3. Laser device (26) according to claim 2, characterized in that the first region (44a) has an ytterbium doping of up to 20 atomic percent and / or that the second region (44b) has a neodymium doping of up to 2.5 Atomic percent.

4. Laser device (26) according to one of the preceding claims, characterized in that the laser device (26) has at least one non-laser-active, in particular undoped, region (50a, 50b, 50c).

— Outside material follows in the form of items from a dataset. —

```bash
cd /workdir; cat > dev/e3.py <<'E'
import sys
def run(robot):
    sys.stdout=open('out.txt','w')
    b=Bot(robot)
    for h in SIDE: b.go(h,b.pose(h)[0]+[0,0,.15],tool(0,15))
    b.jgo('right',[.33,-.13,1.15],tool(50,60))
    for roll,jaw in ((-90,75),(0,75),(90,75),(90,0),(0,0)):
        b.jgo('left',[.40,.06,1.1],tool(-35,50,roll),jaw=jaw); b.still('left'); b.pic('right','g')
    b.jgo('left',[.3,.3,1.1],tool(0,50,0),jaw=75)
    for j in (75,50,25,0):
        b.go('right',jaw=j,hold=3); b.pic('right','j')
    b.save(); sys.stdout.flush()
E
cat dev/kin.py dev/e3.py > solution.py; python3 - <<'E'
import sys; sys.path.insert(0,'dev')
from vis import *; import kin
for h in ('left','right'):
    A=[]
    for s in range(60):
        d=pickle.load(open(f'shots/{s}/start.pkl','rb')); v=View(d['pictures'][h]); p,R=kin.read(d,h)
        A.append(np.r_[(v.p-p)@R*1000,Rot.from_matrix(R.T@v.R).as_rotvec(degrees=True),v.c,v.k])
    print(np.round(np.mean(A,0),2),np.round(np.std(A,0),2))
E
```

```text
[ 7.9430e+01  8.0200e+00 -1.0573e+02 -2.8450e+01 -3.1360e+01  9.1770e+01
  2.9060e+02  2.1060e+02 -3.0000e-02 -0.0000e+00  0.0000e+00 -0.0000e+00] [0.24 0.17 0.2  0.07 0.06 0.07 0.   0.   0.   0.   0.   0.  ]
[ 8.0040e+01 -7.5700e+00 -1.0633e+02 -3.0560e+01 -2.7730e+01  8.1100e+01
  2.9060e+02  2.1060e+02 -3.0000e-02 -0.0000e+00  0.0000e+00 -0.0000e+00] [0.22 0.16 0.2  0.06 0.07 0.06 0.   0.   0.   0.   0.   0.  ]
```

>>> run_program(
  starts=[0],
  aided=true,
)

5. laser device (26) according to claim 4, characterized in that between an input mirror (42) and / or a Auskoppelspiegel (48) of the laser device (26) and one of the laser-active regions (44a, 44b) an undoped region (50a, 50b , 50c) is arranged.

6. laser device (26) according to one of claims 4 to 5, characterized in that between different laser-active regions (44a, 44b) an undoped region (50a, 50b, 50c) is arranged.

7. Laser device (26) according to one of the preceding claims, characterized in that a saturable absorber of the passive Q-circuit (46) between different laser-active regions (44a, 44b) and / or between a laser-active region (44a, 44b) and an undoped region (50a, 50b, 50c) is arranged.

8. Ignition device (27) for an internal combustion engine (10), in particular of a motor vehicle, with a laser device (26) according to one of claims 1 to 7.

9. A method for operating a laser device (26) with at least one passive passive circuit (46) having laser-active solid (44), wherein the laser device (26) Pumplicht (60a, 60b) is applied to generate a laser pulse (24), characterized in that a first portion (44a) of the laser-active solid (44), which has a first cross-section (σa) for the stimulated emission, in front of time a second region (44b) of the laser-active solid (44) is optically pumped, which has a second cross section (σb) for the stimulated emission, wherein the second cross section (σb) is greater than the first cross section (σa).

10. The method according to claim 9, characterized in that a first pump start time (tθ), which defines the beginning of a pumping operation of the first area (44a), is prior to a second pump start time (tθ '), which is the beginning of a pumping operation of the second area (44b).

11. The method according to claim 10, characterized in that the time interval between the first pump start time (tθ) and the second pump start time (tθ ') and / or other parameters of the pumping process in question, in particular an intensity and / or a time course of the pump light used (60a, 60b) are selected so that the passive Q-switching (46) does not already undergo a significant change in its transmission properties due to the pumping of the first region (44a), in particular does not permit laser operation in the laser device (26).

12. The method according to any one of claims 9 to 11, characterized in that pump light (60a, 60b) of different wavelength is used to optically pump the different laser-active regions (44a, 44b).

13. The method according to any one of claims 9 to 12, characterized in that a saturable absorber of the passive Q-circuit (46) between different laser-active areas (44a, 44b) is arranged, and that for each area (44a, 44b) provided pumping light (60a, 60b) is irradiated longitudinally, in particular on opposite end sides of the laser device (26).